The bank of Mum and Dad is now a major lender in the property market.  But what are the consequences of lending money to your child should they be purchasing a property with their spouse and then that relationship later fails – what happens to your money on their divorce?

It depends on what you agreed in the first place.  Usually the mortgage lender involved will want to know whether the money from the bank of Mum and Dad is a gift or whether they are to have an interest in the property.  If you say it is a gift, then that is what it is.  You cannot change your mind later.

If it is a loan, what is involved?  You can elect to protect your interest in the property, by either entering into a deed of trust or registering a second mortgage over the property.  In both cases the mortgage lender will need to approve.

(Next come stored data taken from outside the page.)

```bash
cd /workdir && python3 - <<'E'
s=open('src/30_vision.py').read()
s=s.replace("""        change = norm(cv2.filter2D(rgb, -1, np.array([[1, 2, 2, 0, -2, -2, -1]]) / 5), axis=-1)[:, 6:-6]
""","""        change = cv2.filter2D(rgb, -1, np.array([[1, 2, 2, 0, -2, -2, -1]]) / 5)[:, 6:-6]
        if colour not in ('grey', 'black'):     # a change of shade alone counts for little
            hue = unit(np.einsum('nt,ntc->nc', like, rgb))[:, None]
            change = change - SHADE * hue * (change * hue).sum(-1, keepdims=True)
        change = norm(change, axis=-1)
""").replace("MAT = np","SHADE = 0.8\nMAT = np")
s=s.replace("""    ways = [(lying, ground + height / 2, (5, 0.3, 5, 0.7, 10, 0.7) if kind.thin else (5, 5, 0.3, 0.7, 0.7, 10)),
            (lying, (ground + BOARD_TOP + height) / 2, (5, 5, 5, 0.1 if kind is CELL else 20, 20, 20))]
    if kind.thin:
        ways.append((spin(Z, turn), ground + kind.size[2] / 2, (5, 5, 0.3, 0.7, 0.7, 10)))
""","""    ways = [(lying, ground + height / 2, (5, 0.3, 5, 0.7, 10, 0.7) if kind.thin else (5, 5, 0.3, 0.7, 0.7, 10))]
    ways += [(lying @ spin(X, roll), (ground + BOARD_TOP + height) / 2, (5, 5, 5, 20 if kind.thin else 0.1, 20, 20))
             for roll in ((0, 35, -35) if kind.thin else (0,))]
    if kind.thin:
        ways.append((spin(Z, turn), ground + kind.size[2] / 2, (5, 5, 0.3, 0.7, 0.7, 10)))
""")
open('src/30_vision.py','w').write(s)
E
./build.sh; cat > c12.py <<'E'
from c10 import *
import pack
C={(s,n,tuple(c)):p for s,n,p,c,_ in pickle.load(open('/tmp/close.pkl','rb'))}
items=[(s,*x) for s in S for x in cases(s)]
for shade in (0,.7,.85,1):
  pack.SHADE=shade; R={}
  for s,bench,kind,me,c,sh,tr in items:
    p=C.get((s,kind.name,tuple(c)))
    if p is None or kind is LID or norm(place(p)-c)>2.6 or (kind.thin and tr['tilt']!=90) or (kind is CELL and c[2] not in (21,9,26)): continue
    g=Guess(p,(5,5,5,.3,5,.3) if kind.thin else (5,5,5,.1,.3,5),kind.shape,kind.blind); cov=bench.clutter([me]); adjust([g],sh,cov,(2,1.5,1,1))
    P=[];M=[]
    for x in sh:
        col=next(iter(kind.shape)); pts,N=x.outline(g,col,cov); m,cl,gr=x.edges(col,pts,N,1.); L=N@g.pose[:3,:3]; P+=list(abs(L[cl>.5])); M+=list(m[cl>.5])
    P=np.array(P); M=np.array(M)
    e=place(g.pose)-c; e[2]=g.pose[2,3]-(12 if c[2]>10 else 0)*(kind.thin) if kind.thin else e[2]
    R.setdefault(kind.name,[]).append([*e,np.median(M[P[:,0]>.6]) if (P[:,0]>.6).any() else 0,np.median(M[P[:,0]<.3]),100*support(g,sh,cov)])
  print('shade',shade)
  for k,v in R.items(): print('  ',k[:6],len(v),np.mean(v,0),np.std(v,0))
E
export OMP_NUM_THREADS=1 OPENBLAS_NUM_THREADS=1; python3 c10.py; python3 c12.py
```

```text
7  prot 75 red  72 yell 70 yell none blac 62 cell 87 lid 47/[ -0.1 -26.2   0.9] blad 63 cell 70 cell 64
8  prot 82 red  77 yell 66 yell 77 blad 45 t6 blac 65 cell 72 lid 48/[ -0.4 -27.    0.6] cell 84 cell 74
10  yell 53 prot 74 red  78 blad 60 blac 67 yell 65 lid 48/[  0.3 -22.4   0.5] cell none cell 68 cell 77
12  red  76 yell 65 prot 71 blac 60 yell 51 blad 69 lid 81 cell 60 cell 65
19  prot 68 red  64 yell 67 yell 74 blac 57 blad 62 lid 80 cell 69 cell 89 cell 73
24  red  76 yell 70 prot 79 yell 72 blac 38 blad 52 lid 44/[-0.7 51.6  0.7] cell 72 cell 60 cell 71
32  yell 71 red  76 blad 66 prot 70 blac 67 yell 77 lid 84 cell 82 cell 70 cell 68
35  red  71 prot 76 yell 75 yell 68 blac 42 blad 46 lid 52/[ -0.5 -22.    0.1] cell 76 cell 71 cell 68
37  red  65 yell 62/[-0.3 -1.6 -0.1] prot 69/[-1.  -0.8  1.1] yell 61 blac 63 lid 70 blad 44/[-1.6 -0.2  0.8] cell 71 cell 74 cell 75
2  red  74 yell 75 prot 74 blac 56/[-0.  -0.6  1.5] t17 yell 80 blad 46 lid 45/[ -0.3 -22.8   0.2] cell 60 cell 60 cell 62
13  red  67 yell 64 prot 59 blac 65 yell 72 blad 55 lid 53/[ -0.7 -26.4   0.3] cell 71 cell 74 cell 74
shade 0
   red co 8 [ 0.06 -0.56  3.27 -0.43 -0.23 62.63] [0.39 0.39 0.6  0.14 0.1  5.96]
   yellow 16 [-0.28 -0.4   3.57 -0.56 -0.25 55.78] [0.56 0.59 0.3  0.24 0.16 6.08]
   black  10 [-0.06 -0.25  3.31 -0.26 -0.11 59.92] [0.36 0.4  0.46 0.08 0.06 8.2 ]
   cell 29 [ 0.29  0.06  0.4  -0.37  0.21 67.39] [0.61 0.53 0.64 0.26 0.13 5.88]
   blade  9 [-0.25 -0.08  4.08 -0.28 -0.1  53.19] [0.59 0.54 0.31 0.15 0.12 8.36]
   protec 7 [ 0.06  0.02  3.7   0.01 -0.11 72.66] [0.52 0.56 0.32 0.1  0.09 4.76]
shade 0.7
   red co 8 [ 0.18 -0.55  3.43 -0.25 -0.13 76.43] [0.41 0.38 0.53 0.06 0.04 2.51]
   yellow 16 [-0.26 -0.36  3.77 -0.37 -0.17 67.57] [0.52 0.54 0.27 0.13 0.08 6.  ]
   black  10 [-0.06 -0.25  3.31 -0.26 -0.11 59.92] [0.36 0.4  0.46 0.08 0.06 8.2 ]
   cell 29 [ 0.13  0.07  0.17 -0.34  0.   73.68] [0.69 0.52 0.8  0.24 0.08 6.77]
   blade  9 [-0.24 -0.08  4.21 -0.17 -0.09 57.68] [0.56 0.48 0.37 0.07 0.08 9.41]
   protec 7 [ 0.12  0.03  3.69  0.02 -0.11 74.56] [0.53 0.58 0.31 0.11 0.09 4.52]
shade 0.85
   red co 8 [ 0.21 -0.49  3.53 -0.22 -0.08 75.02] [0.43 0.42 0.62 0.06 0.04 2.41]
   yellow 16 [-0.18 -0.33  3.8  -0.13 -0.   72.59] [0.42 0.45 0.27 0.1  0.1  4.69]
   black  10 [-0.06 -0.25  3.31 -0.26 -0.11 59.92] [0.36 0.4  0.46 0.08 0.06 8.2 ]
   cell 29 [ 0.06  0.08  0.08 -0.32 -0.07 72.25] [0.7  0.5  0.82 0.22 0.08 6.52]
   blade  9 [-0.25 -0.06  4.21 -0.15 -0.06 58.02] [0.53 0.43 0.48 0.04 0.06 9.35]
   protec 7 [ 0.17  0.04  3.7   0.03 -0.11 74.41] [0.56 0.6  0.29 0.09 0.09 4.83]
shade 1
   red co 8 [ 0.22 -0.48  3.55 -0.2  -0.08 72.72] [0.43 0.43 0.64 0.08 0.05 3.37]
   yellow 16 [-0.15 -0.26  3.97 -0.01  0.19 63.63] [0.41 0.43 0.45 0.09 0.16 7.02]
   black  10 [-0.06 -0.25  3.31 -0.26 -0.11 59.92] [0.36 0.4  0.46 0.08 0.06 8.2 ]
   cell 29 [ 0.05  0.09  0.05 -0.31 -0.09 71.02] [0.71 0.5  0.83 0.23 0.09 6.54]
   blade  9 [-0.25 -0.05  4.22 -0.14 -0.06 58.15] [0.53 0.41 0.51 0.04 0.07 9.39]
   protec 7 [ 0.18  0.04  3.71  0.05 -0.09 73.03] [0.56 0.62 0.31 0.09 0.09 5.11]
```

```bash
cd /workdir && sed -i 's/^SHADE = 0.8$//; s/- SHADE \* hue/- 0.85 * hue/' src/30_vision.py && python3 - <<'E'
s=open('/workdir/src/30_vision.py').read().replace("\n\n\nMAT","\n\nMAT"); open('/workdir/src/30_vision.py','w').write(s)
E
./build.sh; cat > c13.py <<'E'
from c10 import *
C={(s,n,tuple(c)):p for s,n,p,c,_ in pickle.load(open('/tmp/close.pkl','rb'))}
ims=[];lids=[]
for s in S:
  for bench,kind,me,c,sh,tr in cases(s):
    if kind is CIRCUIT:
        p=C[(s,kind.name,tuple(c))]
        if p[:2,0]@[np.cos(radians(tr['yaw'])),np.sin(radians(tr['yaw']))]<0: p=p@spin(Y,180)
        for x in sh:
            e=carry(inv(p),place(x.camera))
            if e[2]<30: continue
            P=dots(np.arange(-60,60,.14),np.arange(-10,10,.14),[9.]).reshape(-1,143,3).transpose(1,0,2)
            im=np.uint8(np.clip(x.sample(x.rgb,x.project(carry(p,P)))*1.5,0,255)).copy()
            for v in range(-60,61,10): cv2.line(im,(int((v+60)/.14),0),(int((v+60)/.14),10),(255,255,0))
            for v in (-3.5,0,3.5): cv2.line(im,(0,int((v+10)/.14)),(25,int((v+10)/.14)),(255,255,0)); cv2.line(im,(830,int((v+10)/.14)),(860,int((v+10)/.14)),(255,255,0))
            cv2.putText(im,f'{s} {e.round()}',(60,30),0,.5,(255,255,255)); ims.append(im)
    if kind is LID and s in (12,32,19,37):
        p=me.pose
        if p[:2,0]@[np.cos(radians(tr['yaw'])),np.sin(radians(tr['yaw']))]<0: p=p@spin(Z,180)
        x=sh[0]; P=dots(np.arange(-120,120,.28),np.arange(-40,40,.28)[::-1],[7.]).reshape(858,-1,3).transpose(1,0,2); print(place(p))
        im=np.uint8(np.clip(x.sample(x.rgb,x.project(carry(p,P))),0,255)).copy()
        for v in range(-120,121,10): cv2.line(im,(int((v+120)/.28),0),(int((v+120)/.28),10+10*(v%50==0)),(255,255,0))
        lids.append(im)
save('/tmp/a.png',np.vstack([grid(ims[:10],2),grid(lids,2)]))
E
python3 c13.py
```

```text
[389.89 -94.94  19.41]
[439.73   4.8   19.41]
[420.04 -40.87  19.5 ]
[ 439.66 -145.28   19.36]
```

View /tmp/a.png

It may well be that you come to the conclusion that you do not want an interest in the property, but you do want the money to be repaid.  If that is the case, you need to enter into an unsecured loan agreement with your child and their spouse.  Setting out the terms of repayment and whether interest is to be charged.

It is essential that the bank of Mum and Dad take their own separate legal advice about the implications of gifting or loaning their children money.

This situation does not just arise on a purchase of a property.  It can arise at any time.  For example, the wife’s parents receive an inheritance, and wish to pay of their daughter’s mortgage.  Is this a gift, an advance on the daughter’s inheritance from her parents or are the parents obtaining a share of their daughter’s property?

What normally happens is that this issue is raised for the first time when unfortunately, your child is separating from their spouse and there is a dispute as to who should get what.  Before that it is usually a “family arrangement” that all members of the family think they understand.  Their views and understandings later transpire to be very different!   Usually the bank of Mum and Dad do not take legal advice and there is no clear evidence of what was intended.

In a divorce, the spouse will usually argue that any money received from their former in-laws was a gift and not a loan.  The child will usually argue that the money received from their parents was a loan and not a gift.  If nothing was agreed at the time of the purchase, what will a divorce court think?

If the bank of Mum and Dad think they have an interest in any property or asset, they may be invited by the court to “intervene” in the proceedings.  What this means is that the court will hold a discrete hearing on whether the parents have an interest in any matrimonial property and look at the available evidence.  The court will want to see the evidence from the time the money was paid.  The court will then make a decision on that issue before dealing with the remainder of the financial settlement between the spouses.

If there is evidence of a loan, then it is usually easier for the bank of Mum and Dad to establish an interest in a property, particularly if there have been regular repayments made.

If no repayments have been made the court could say it is a “soft loan”. This means the court could say that the child will not have to pay their parents back, as the Bank of Mum and Dad do not require repaying. The court could also say that the bank of Mum and Dad is likely to loan the money to their child again in the future. Therefore, the bank of Mum and Dad do not have an actual interest in the property.

Alternatively, the court could rule that the money was a gift and that it can be used to achieve a fair financial settlement between the spouses.

It is therefore essential that whenever the bank of Mum and Dad become involved financially with their children, the bank needs legal advice as to the implications as to what it might mean if there is a later divorce.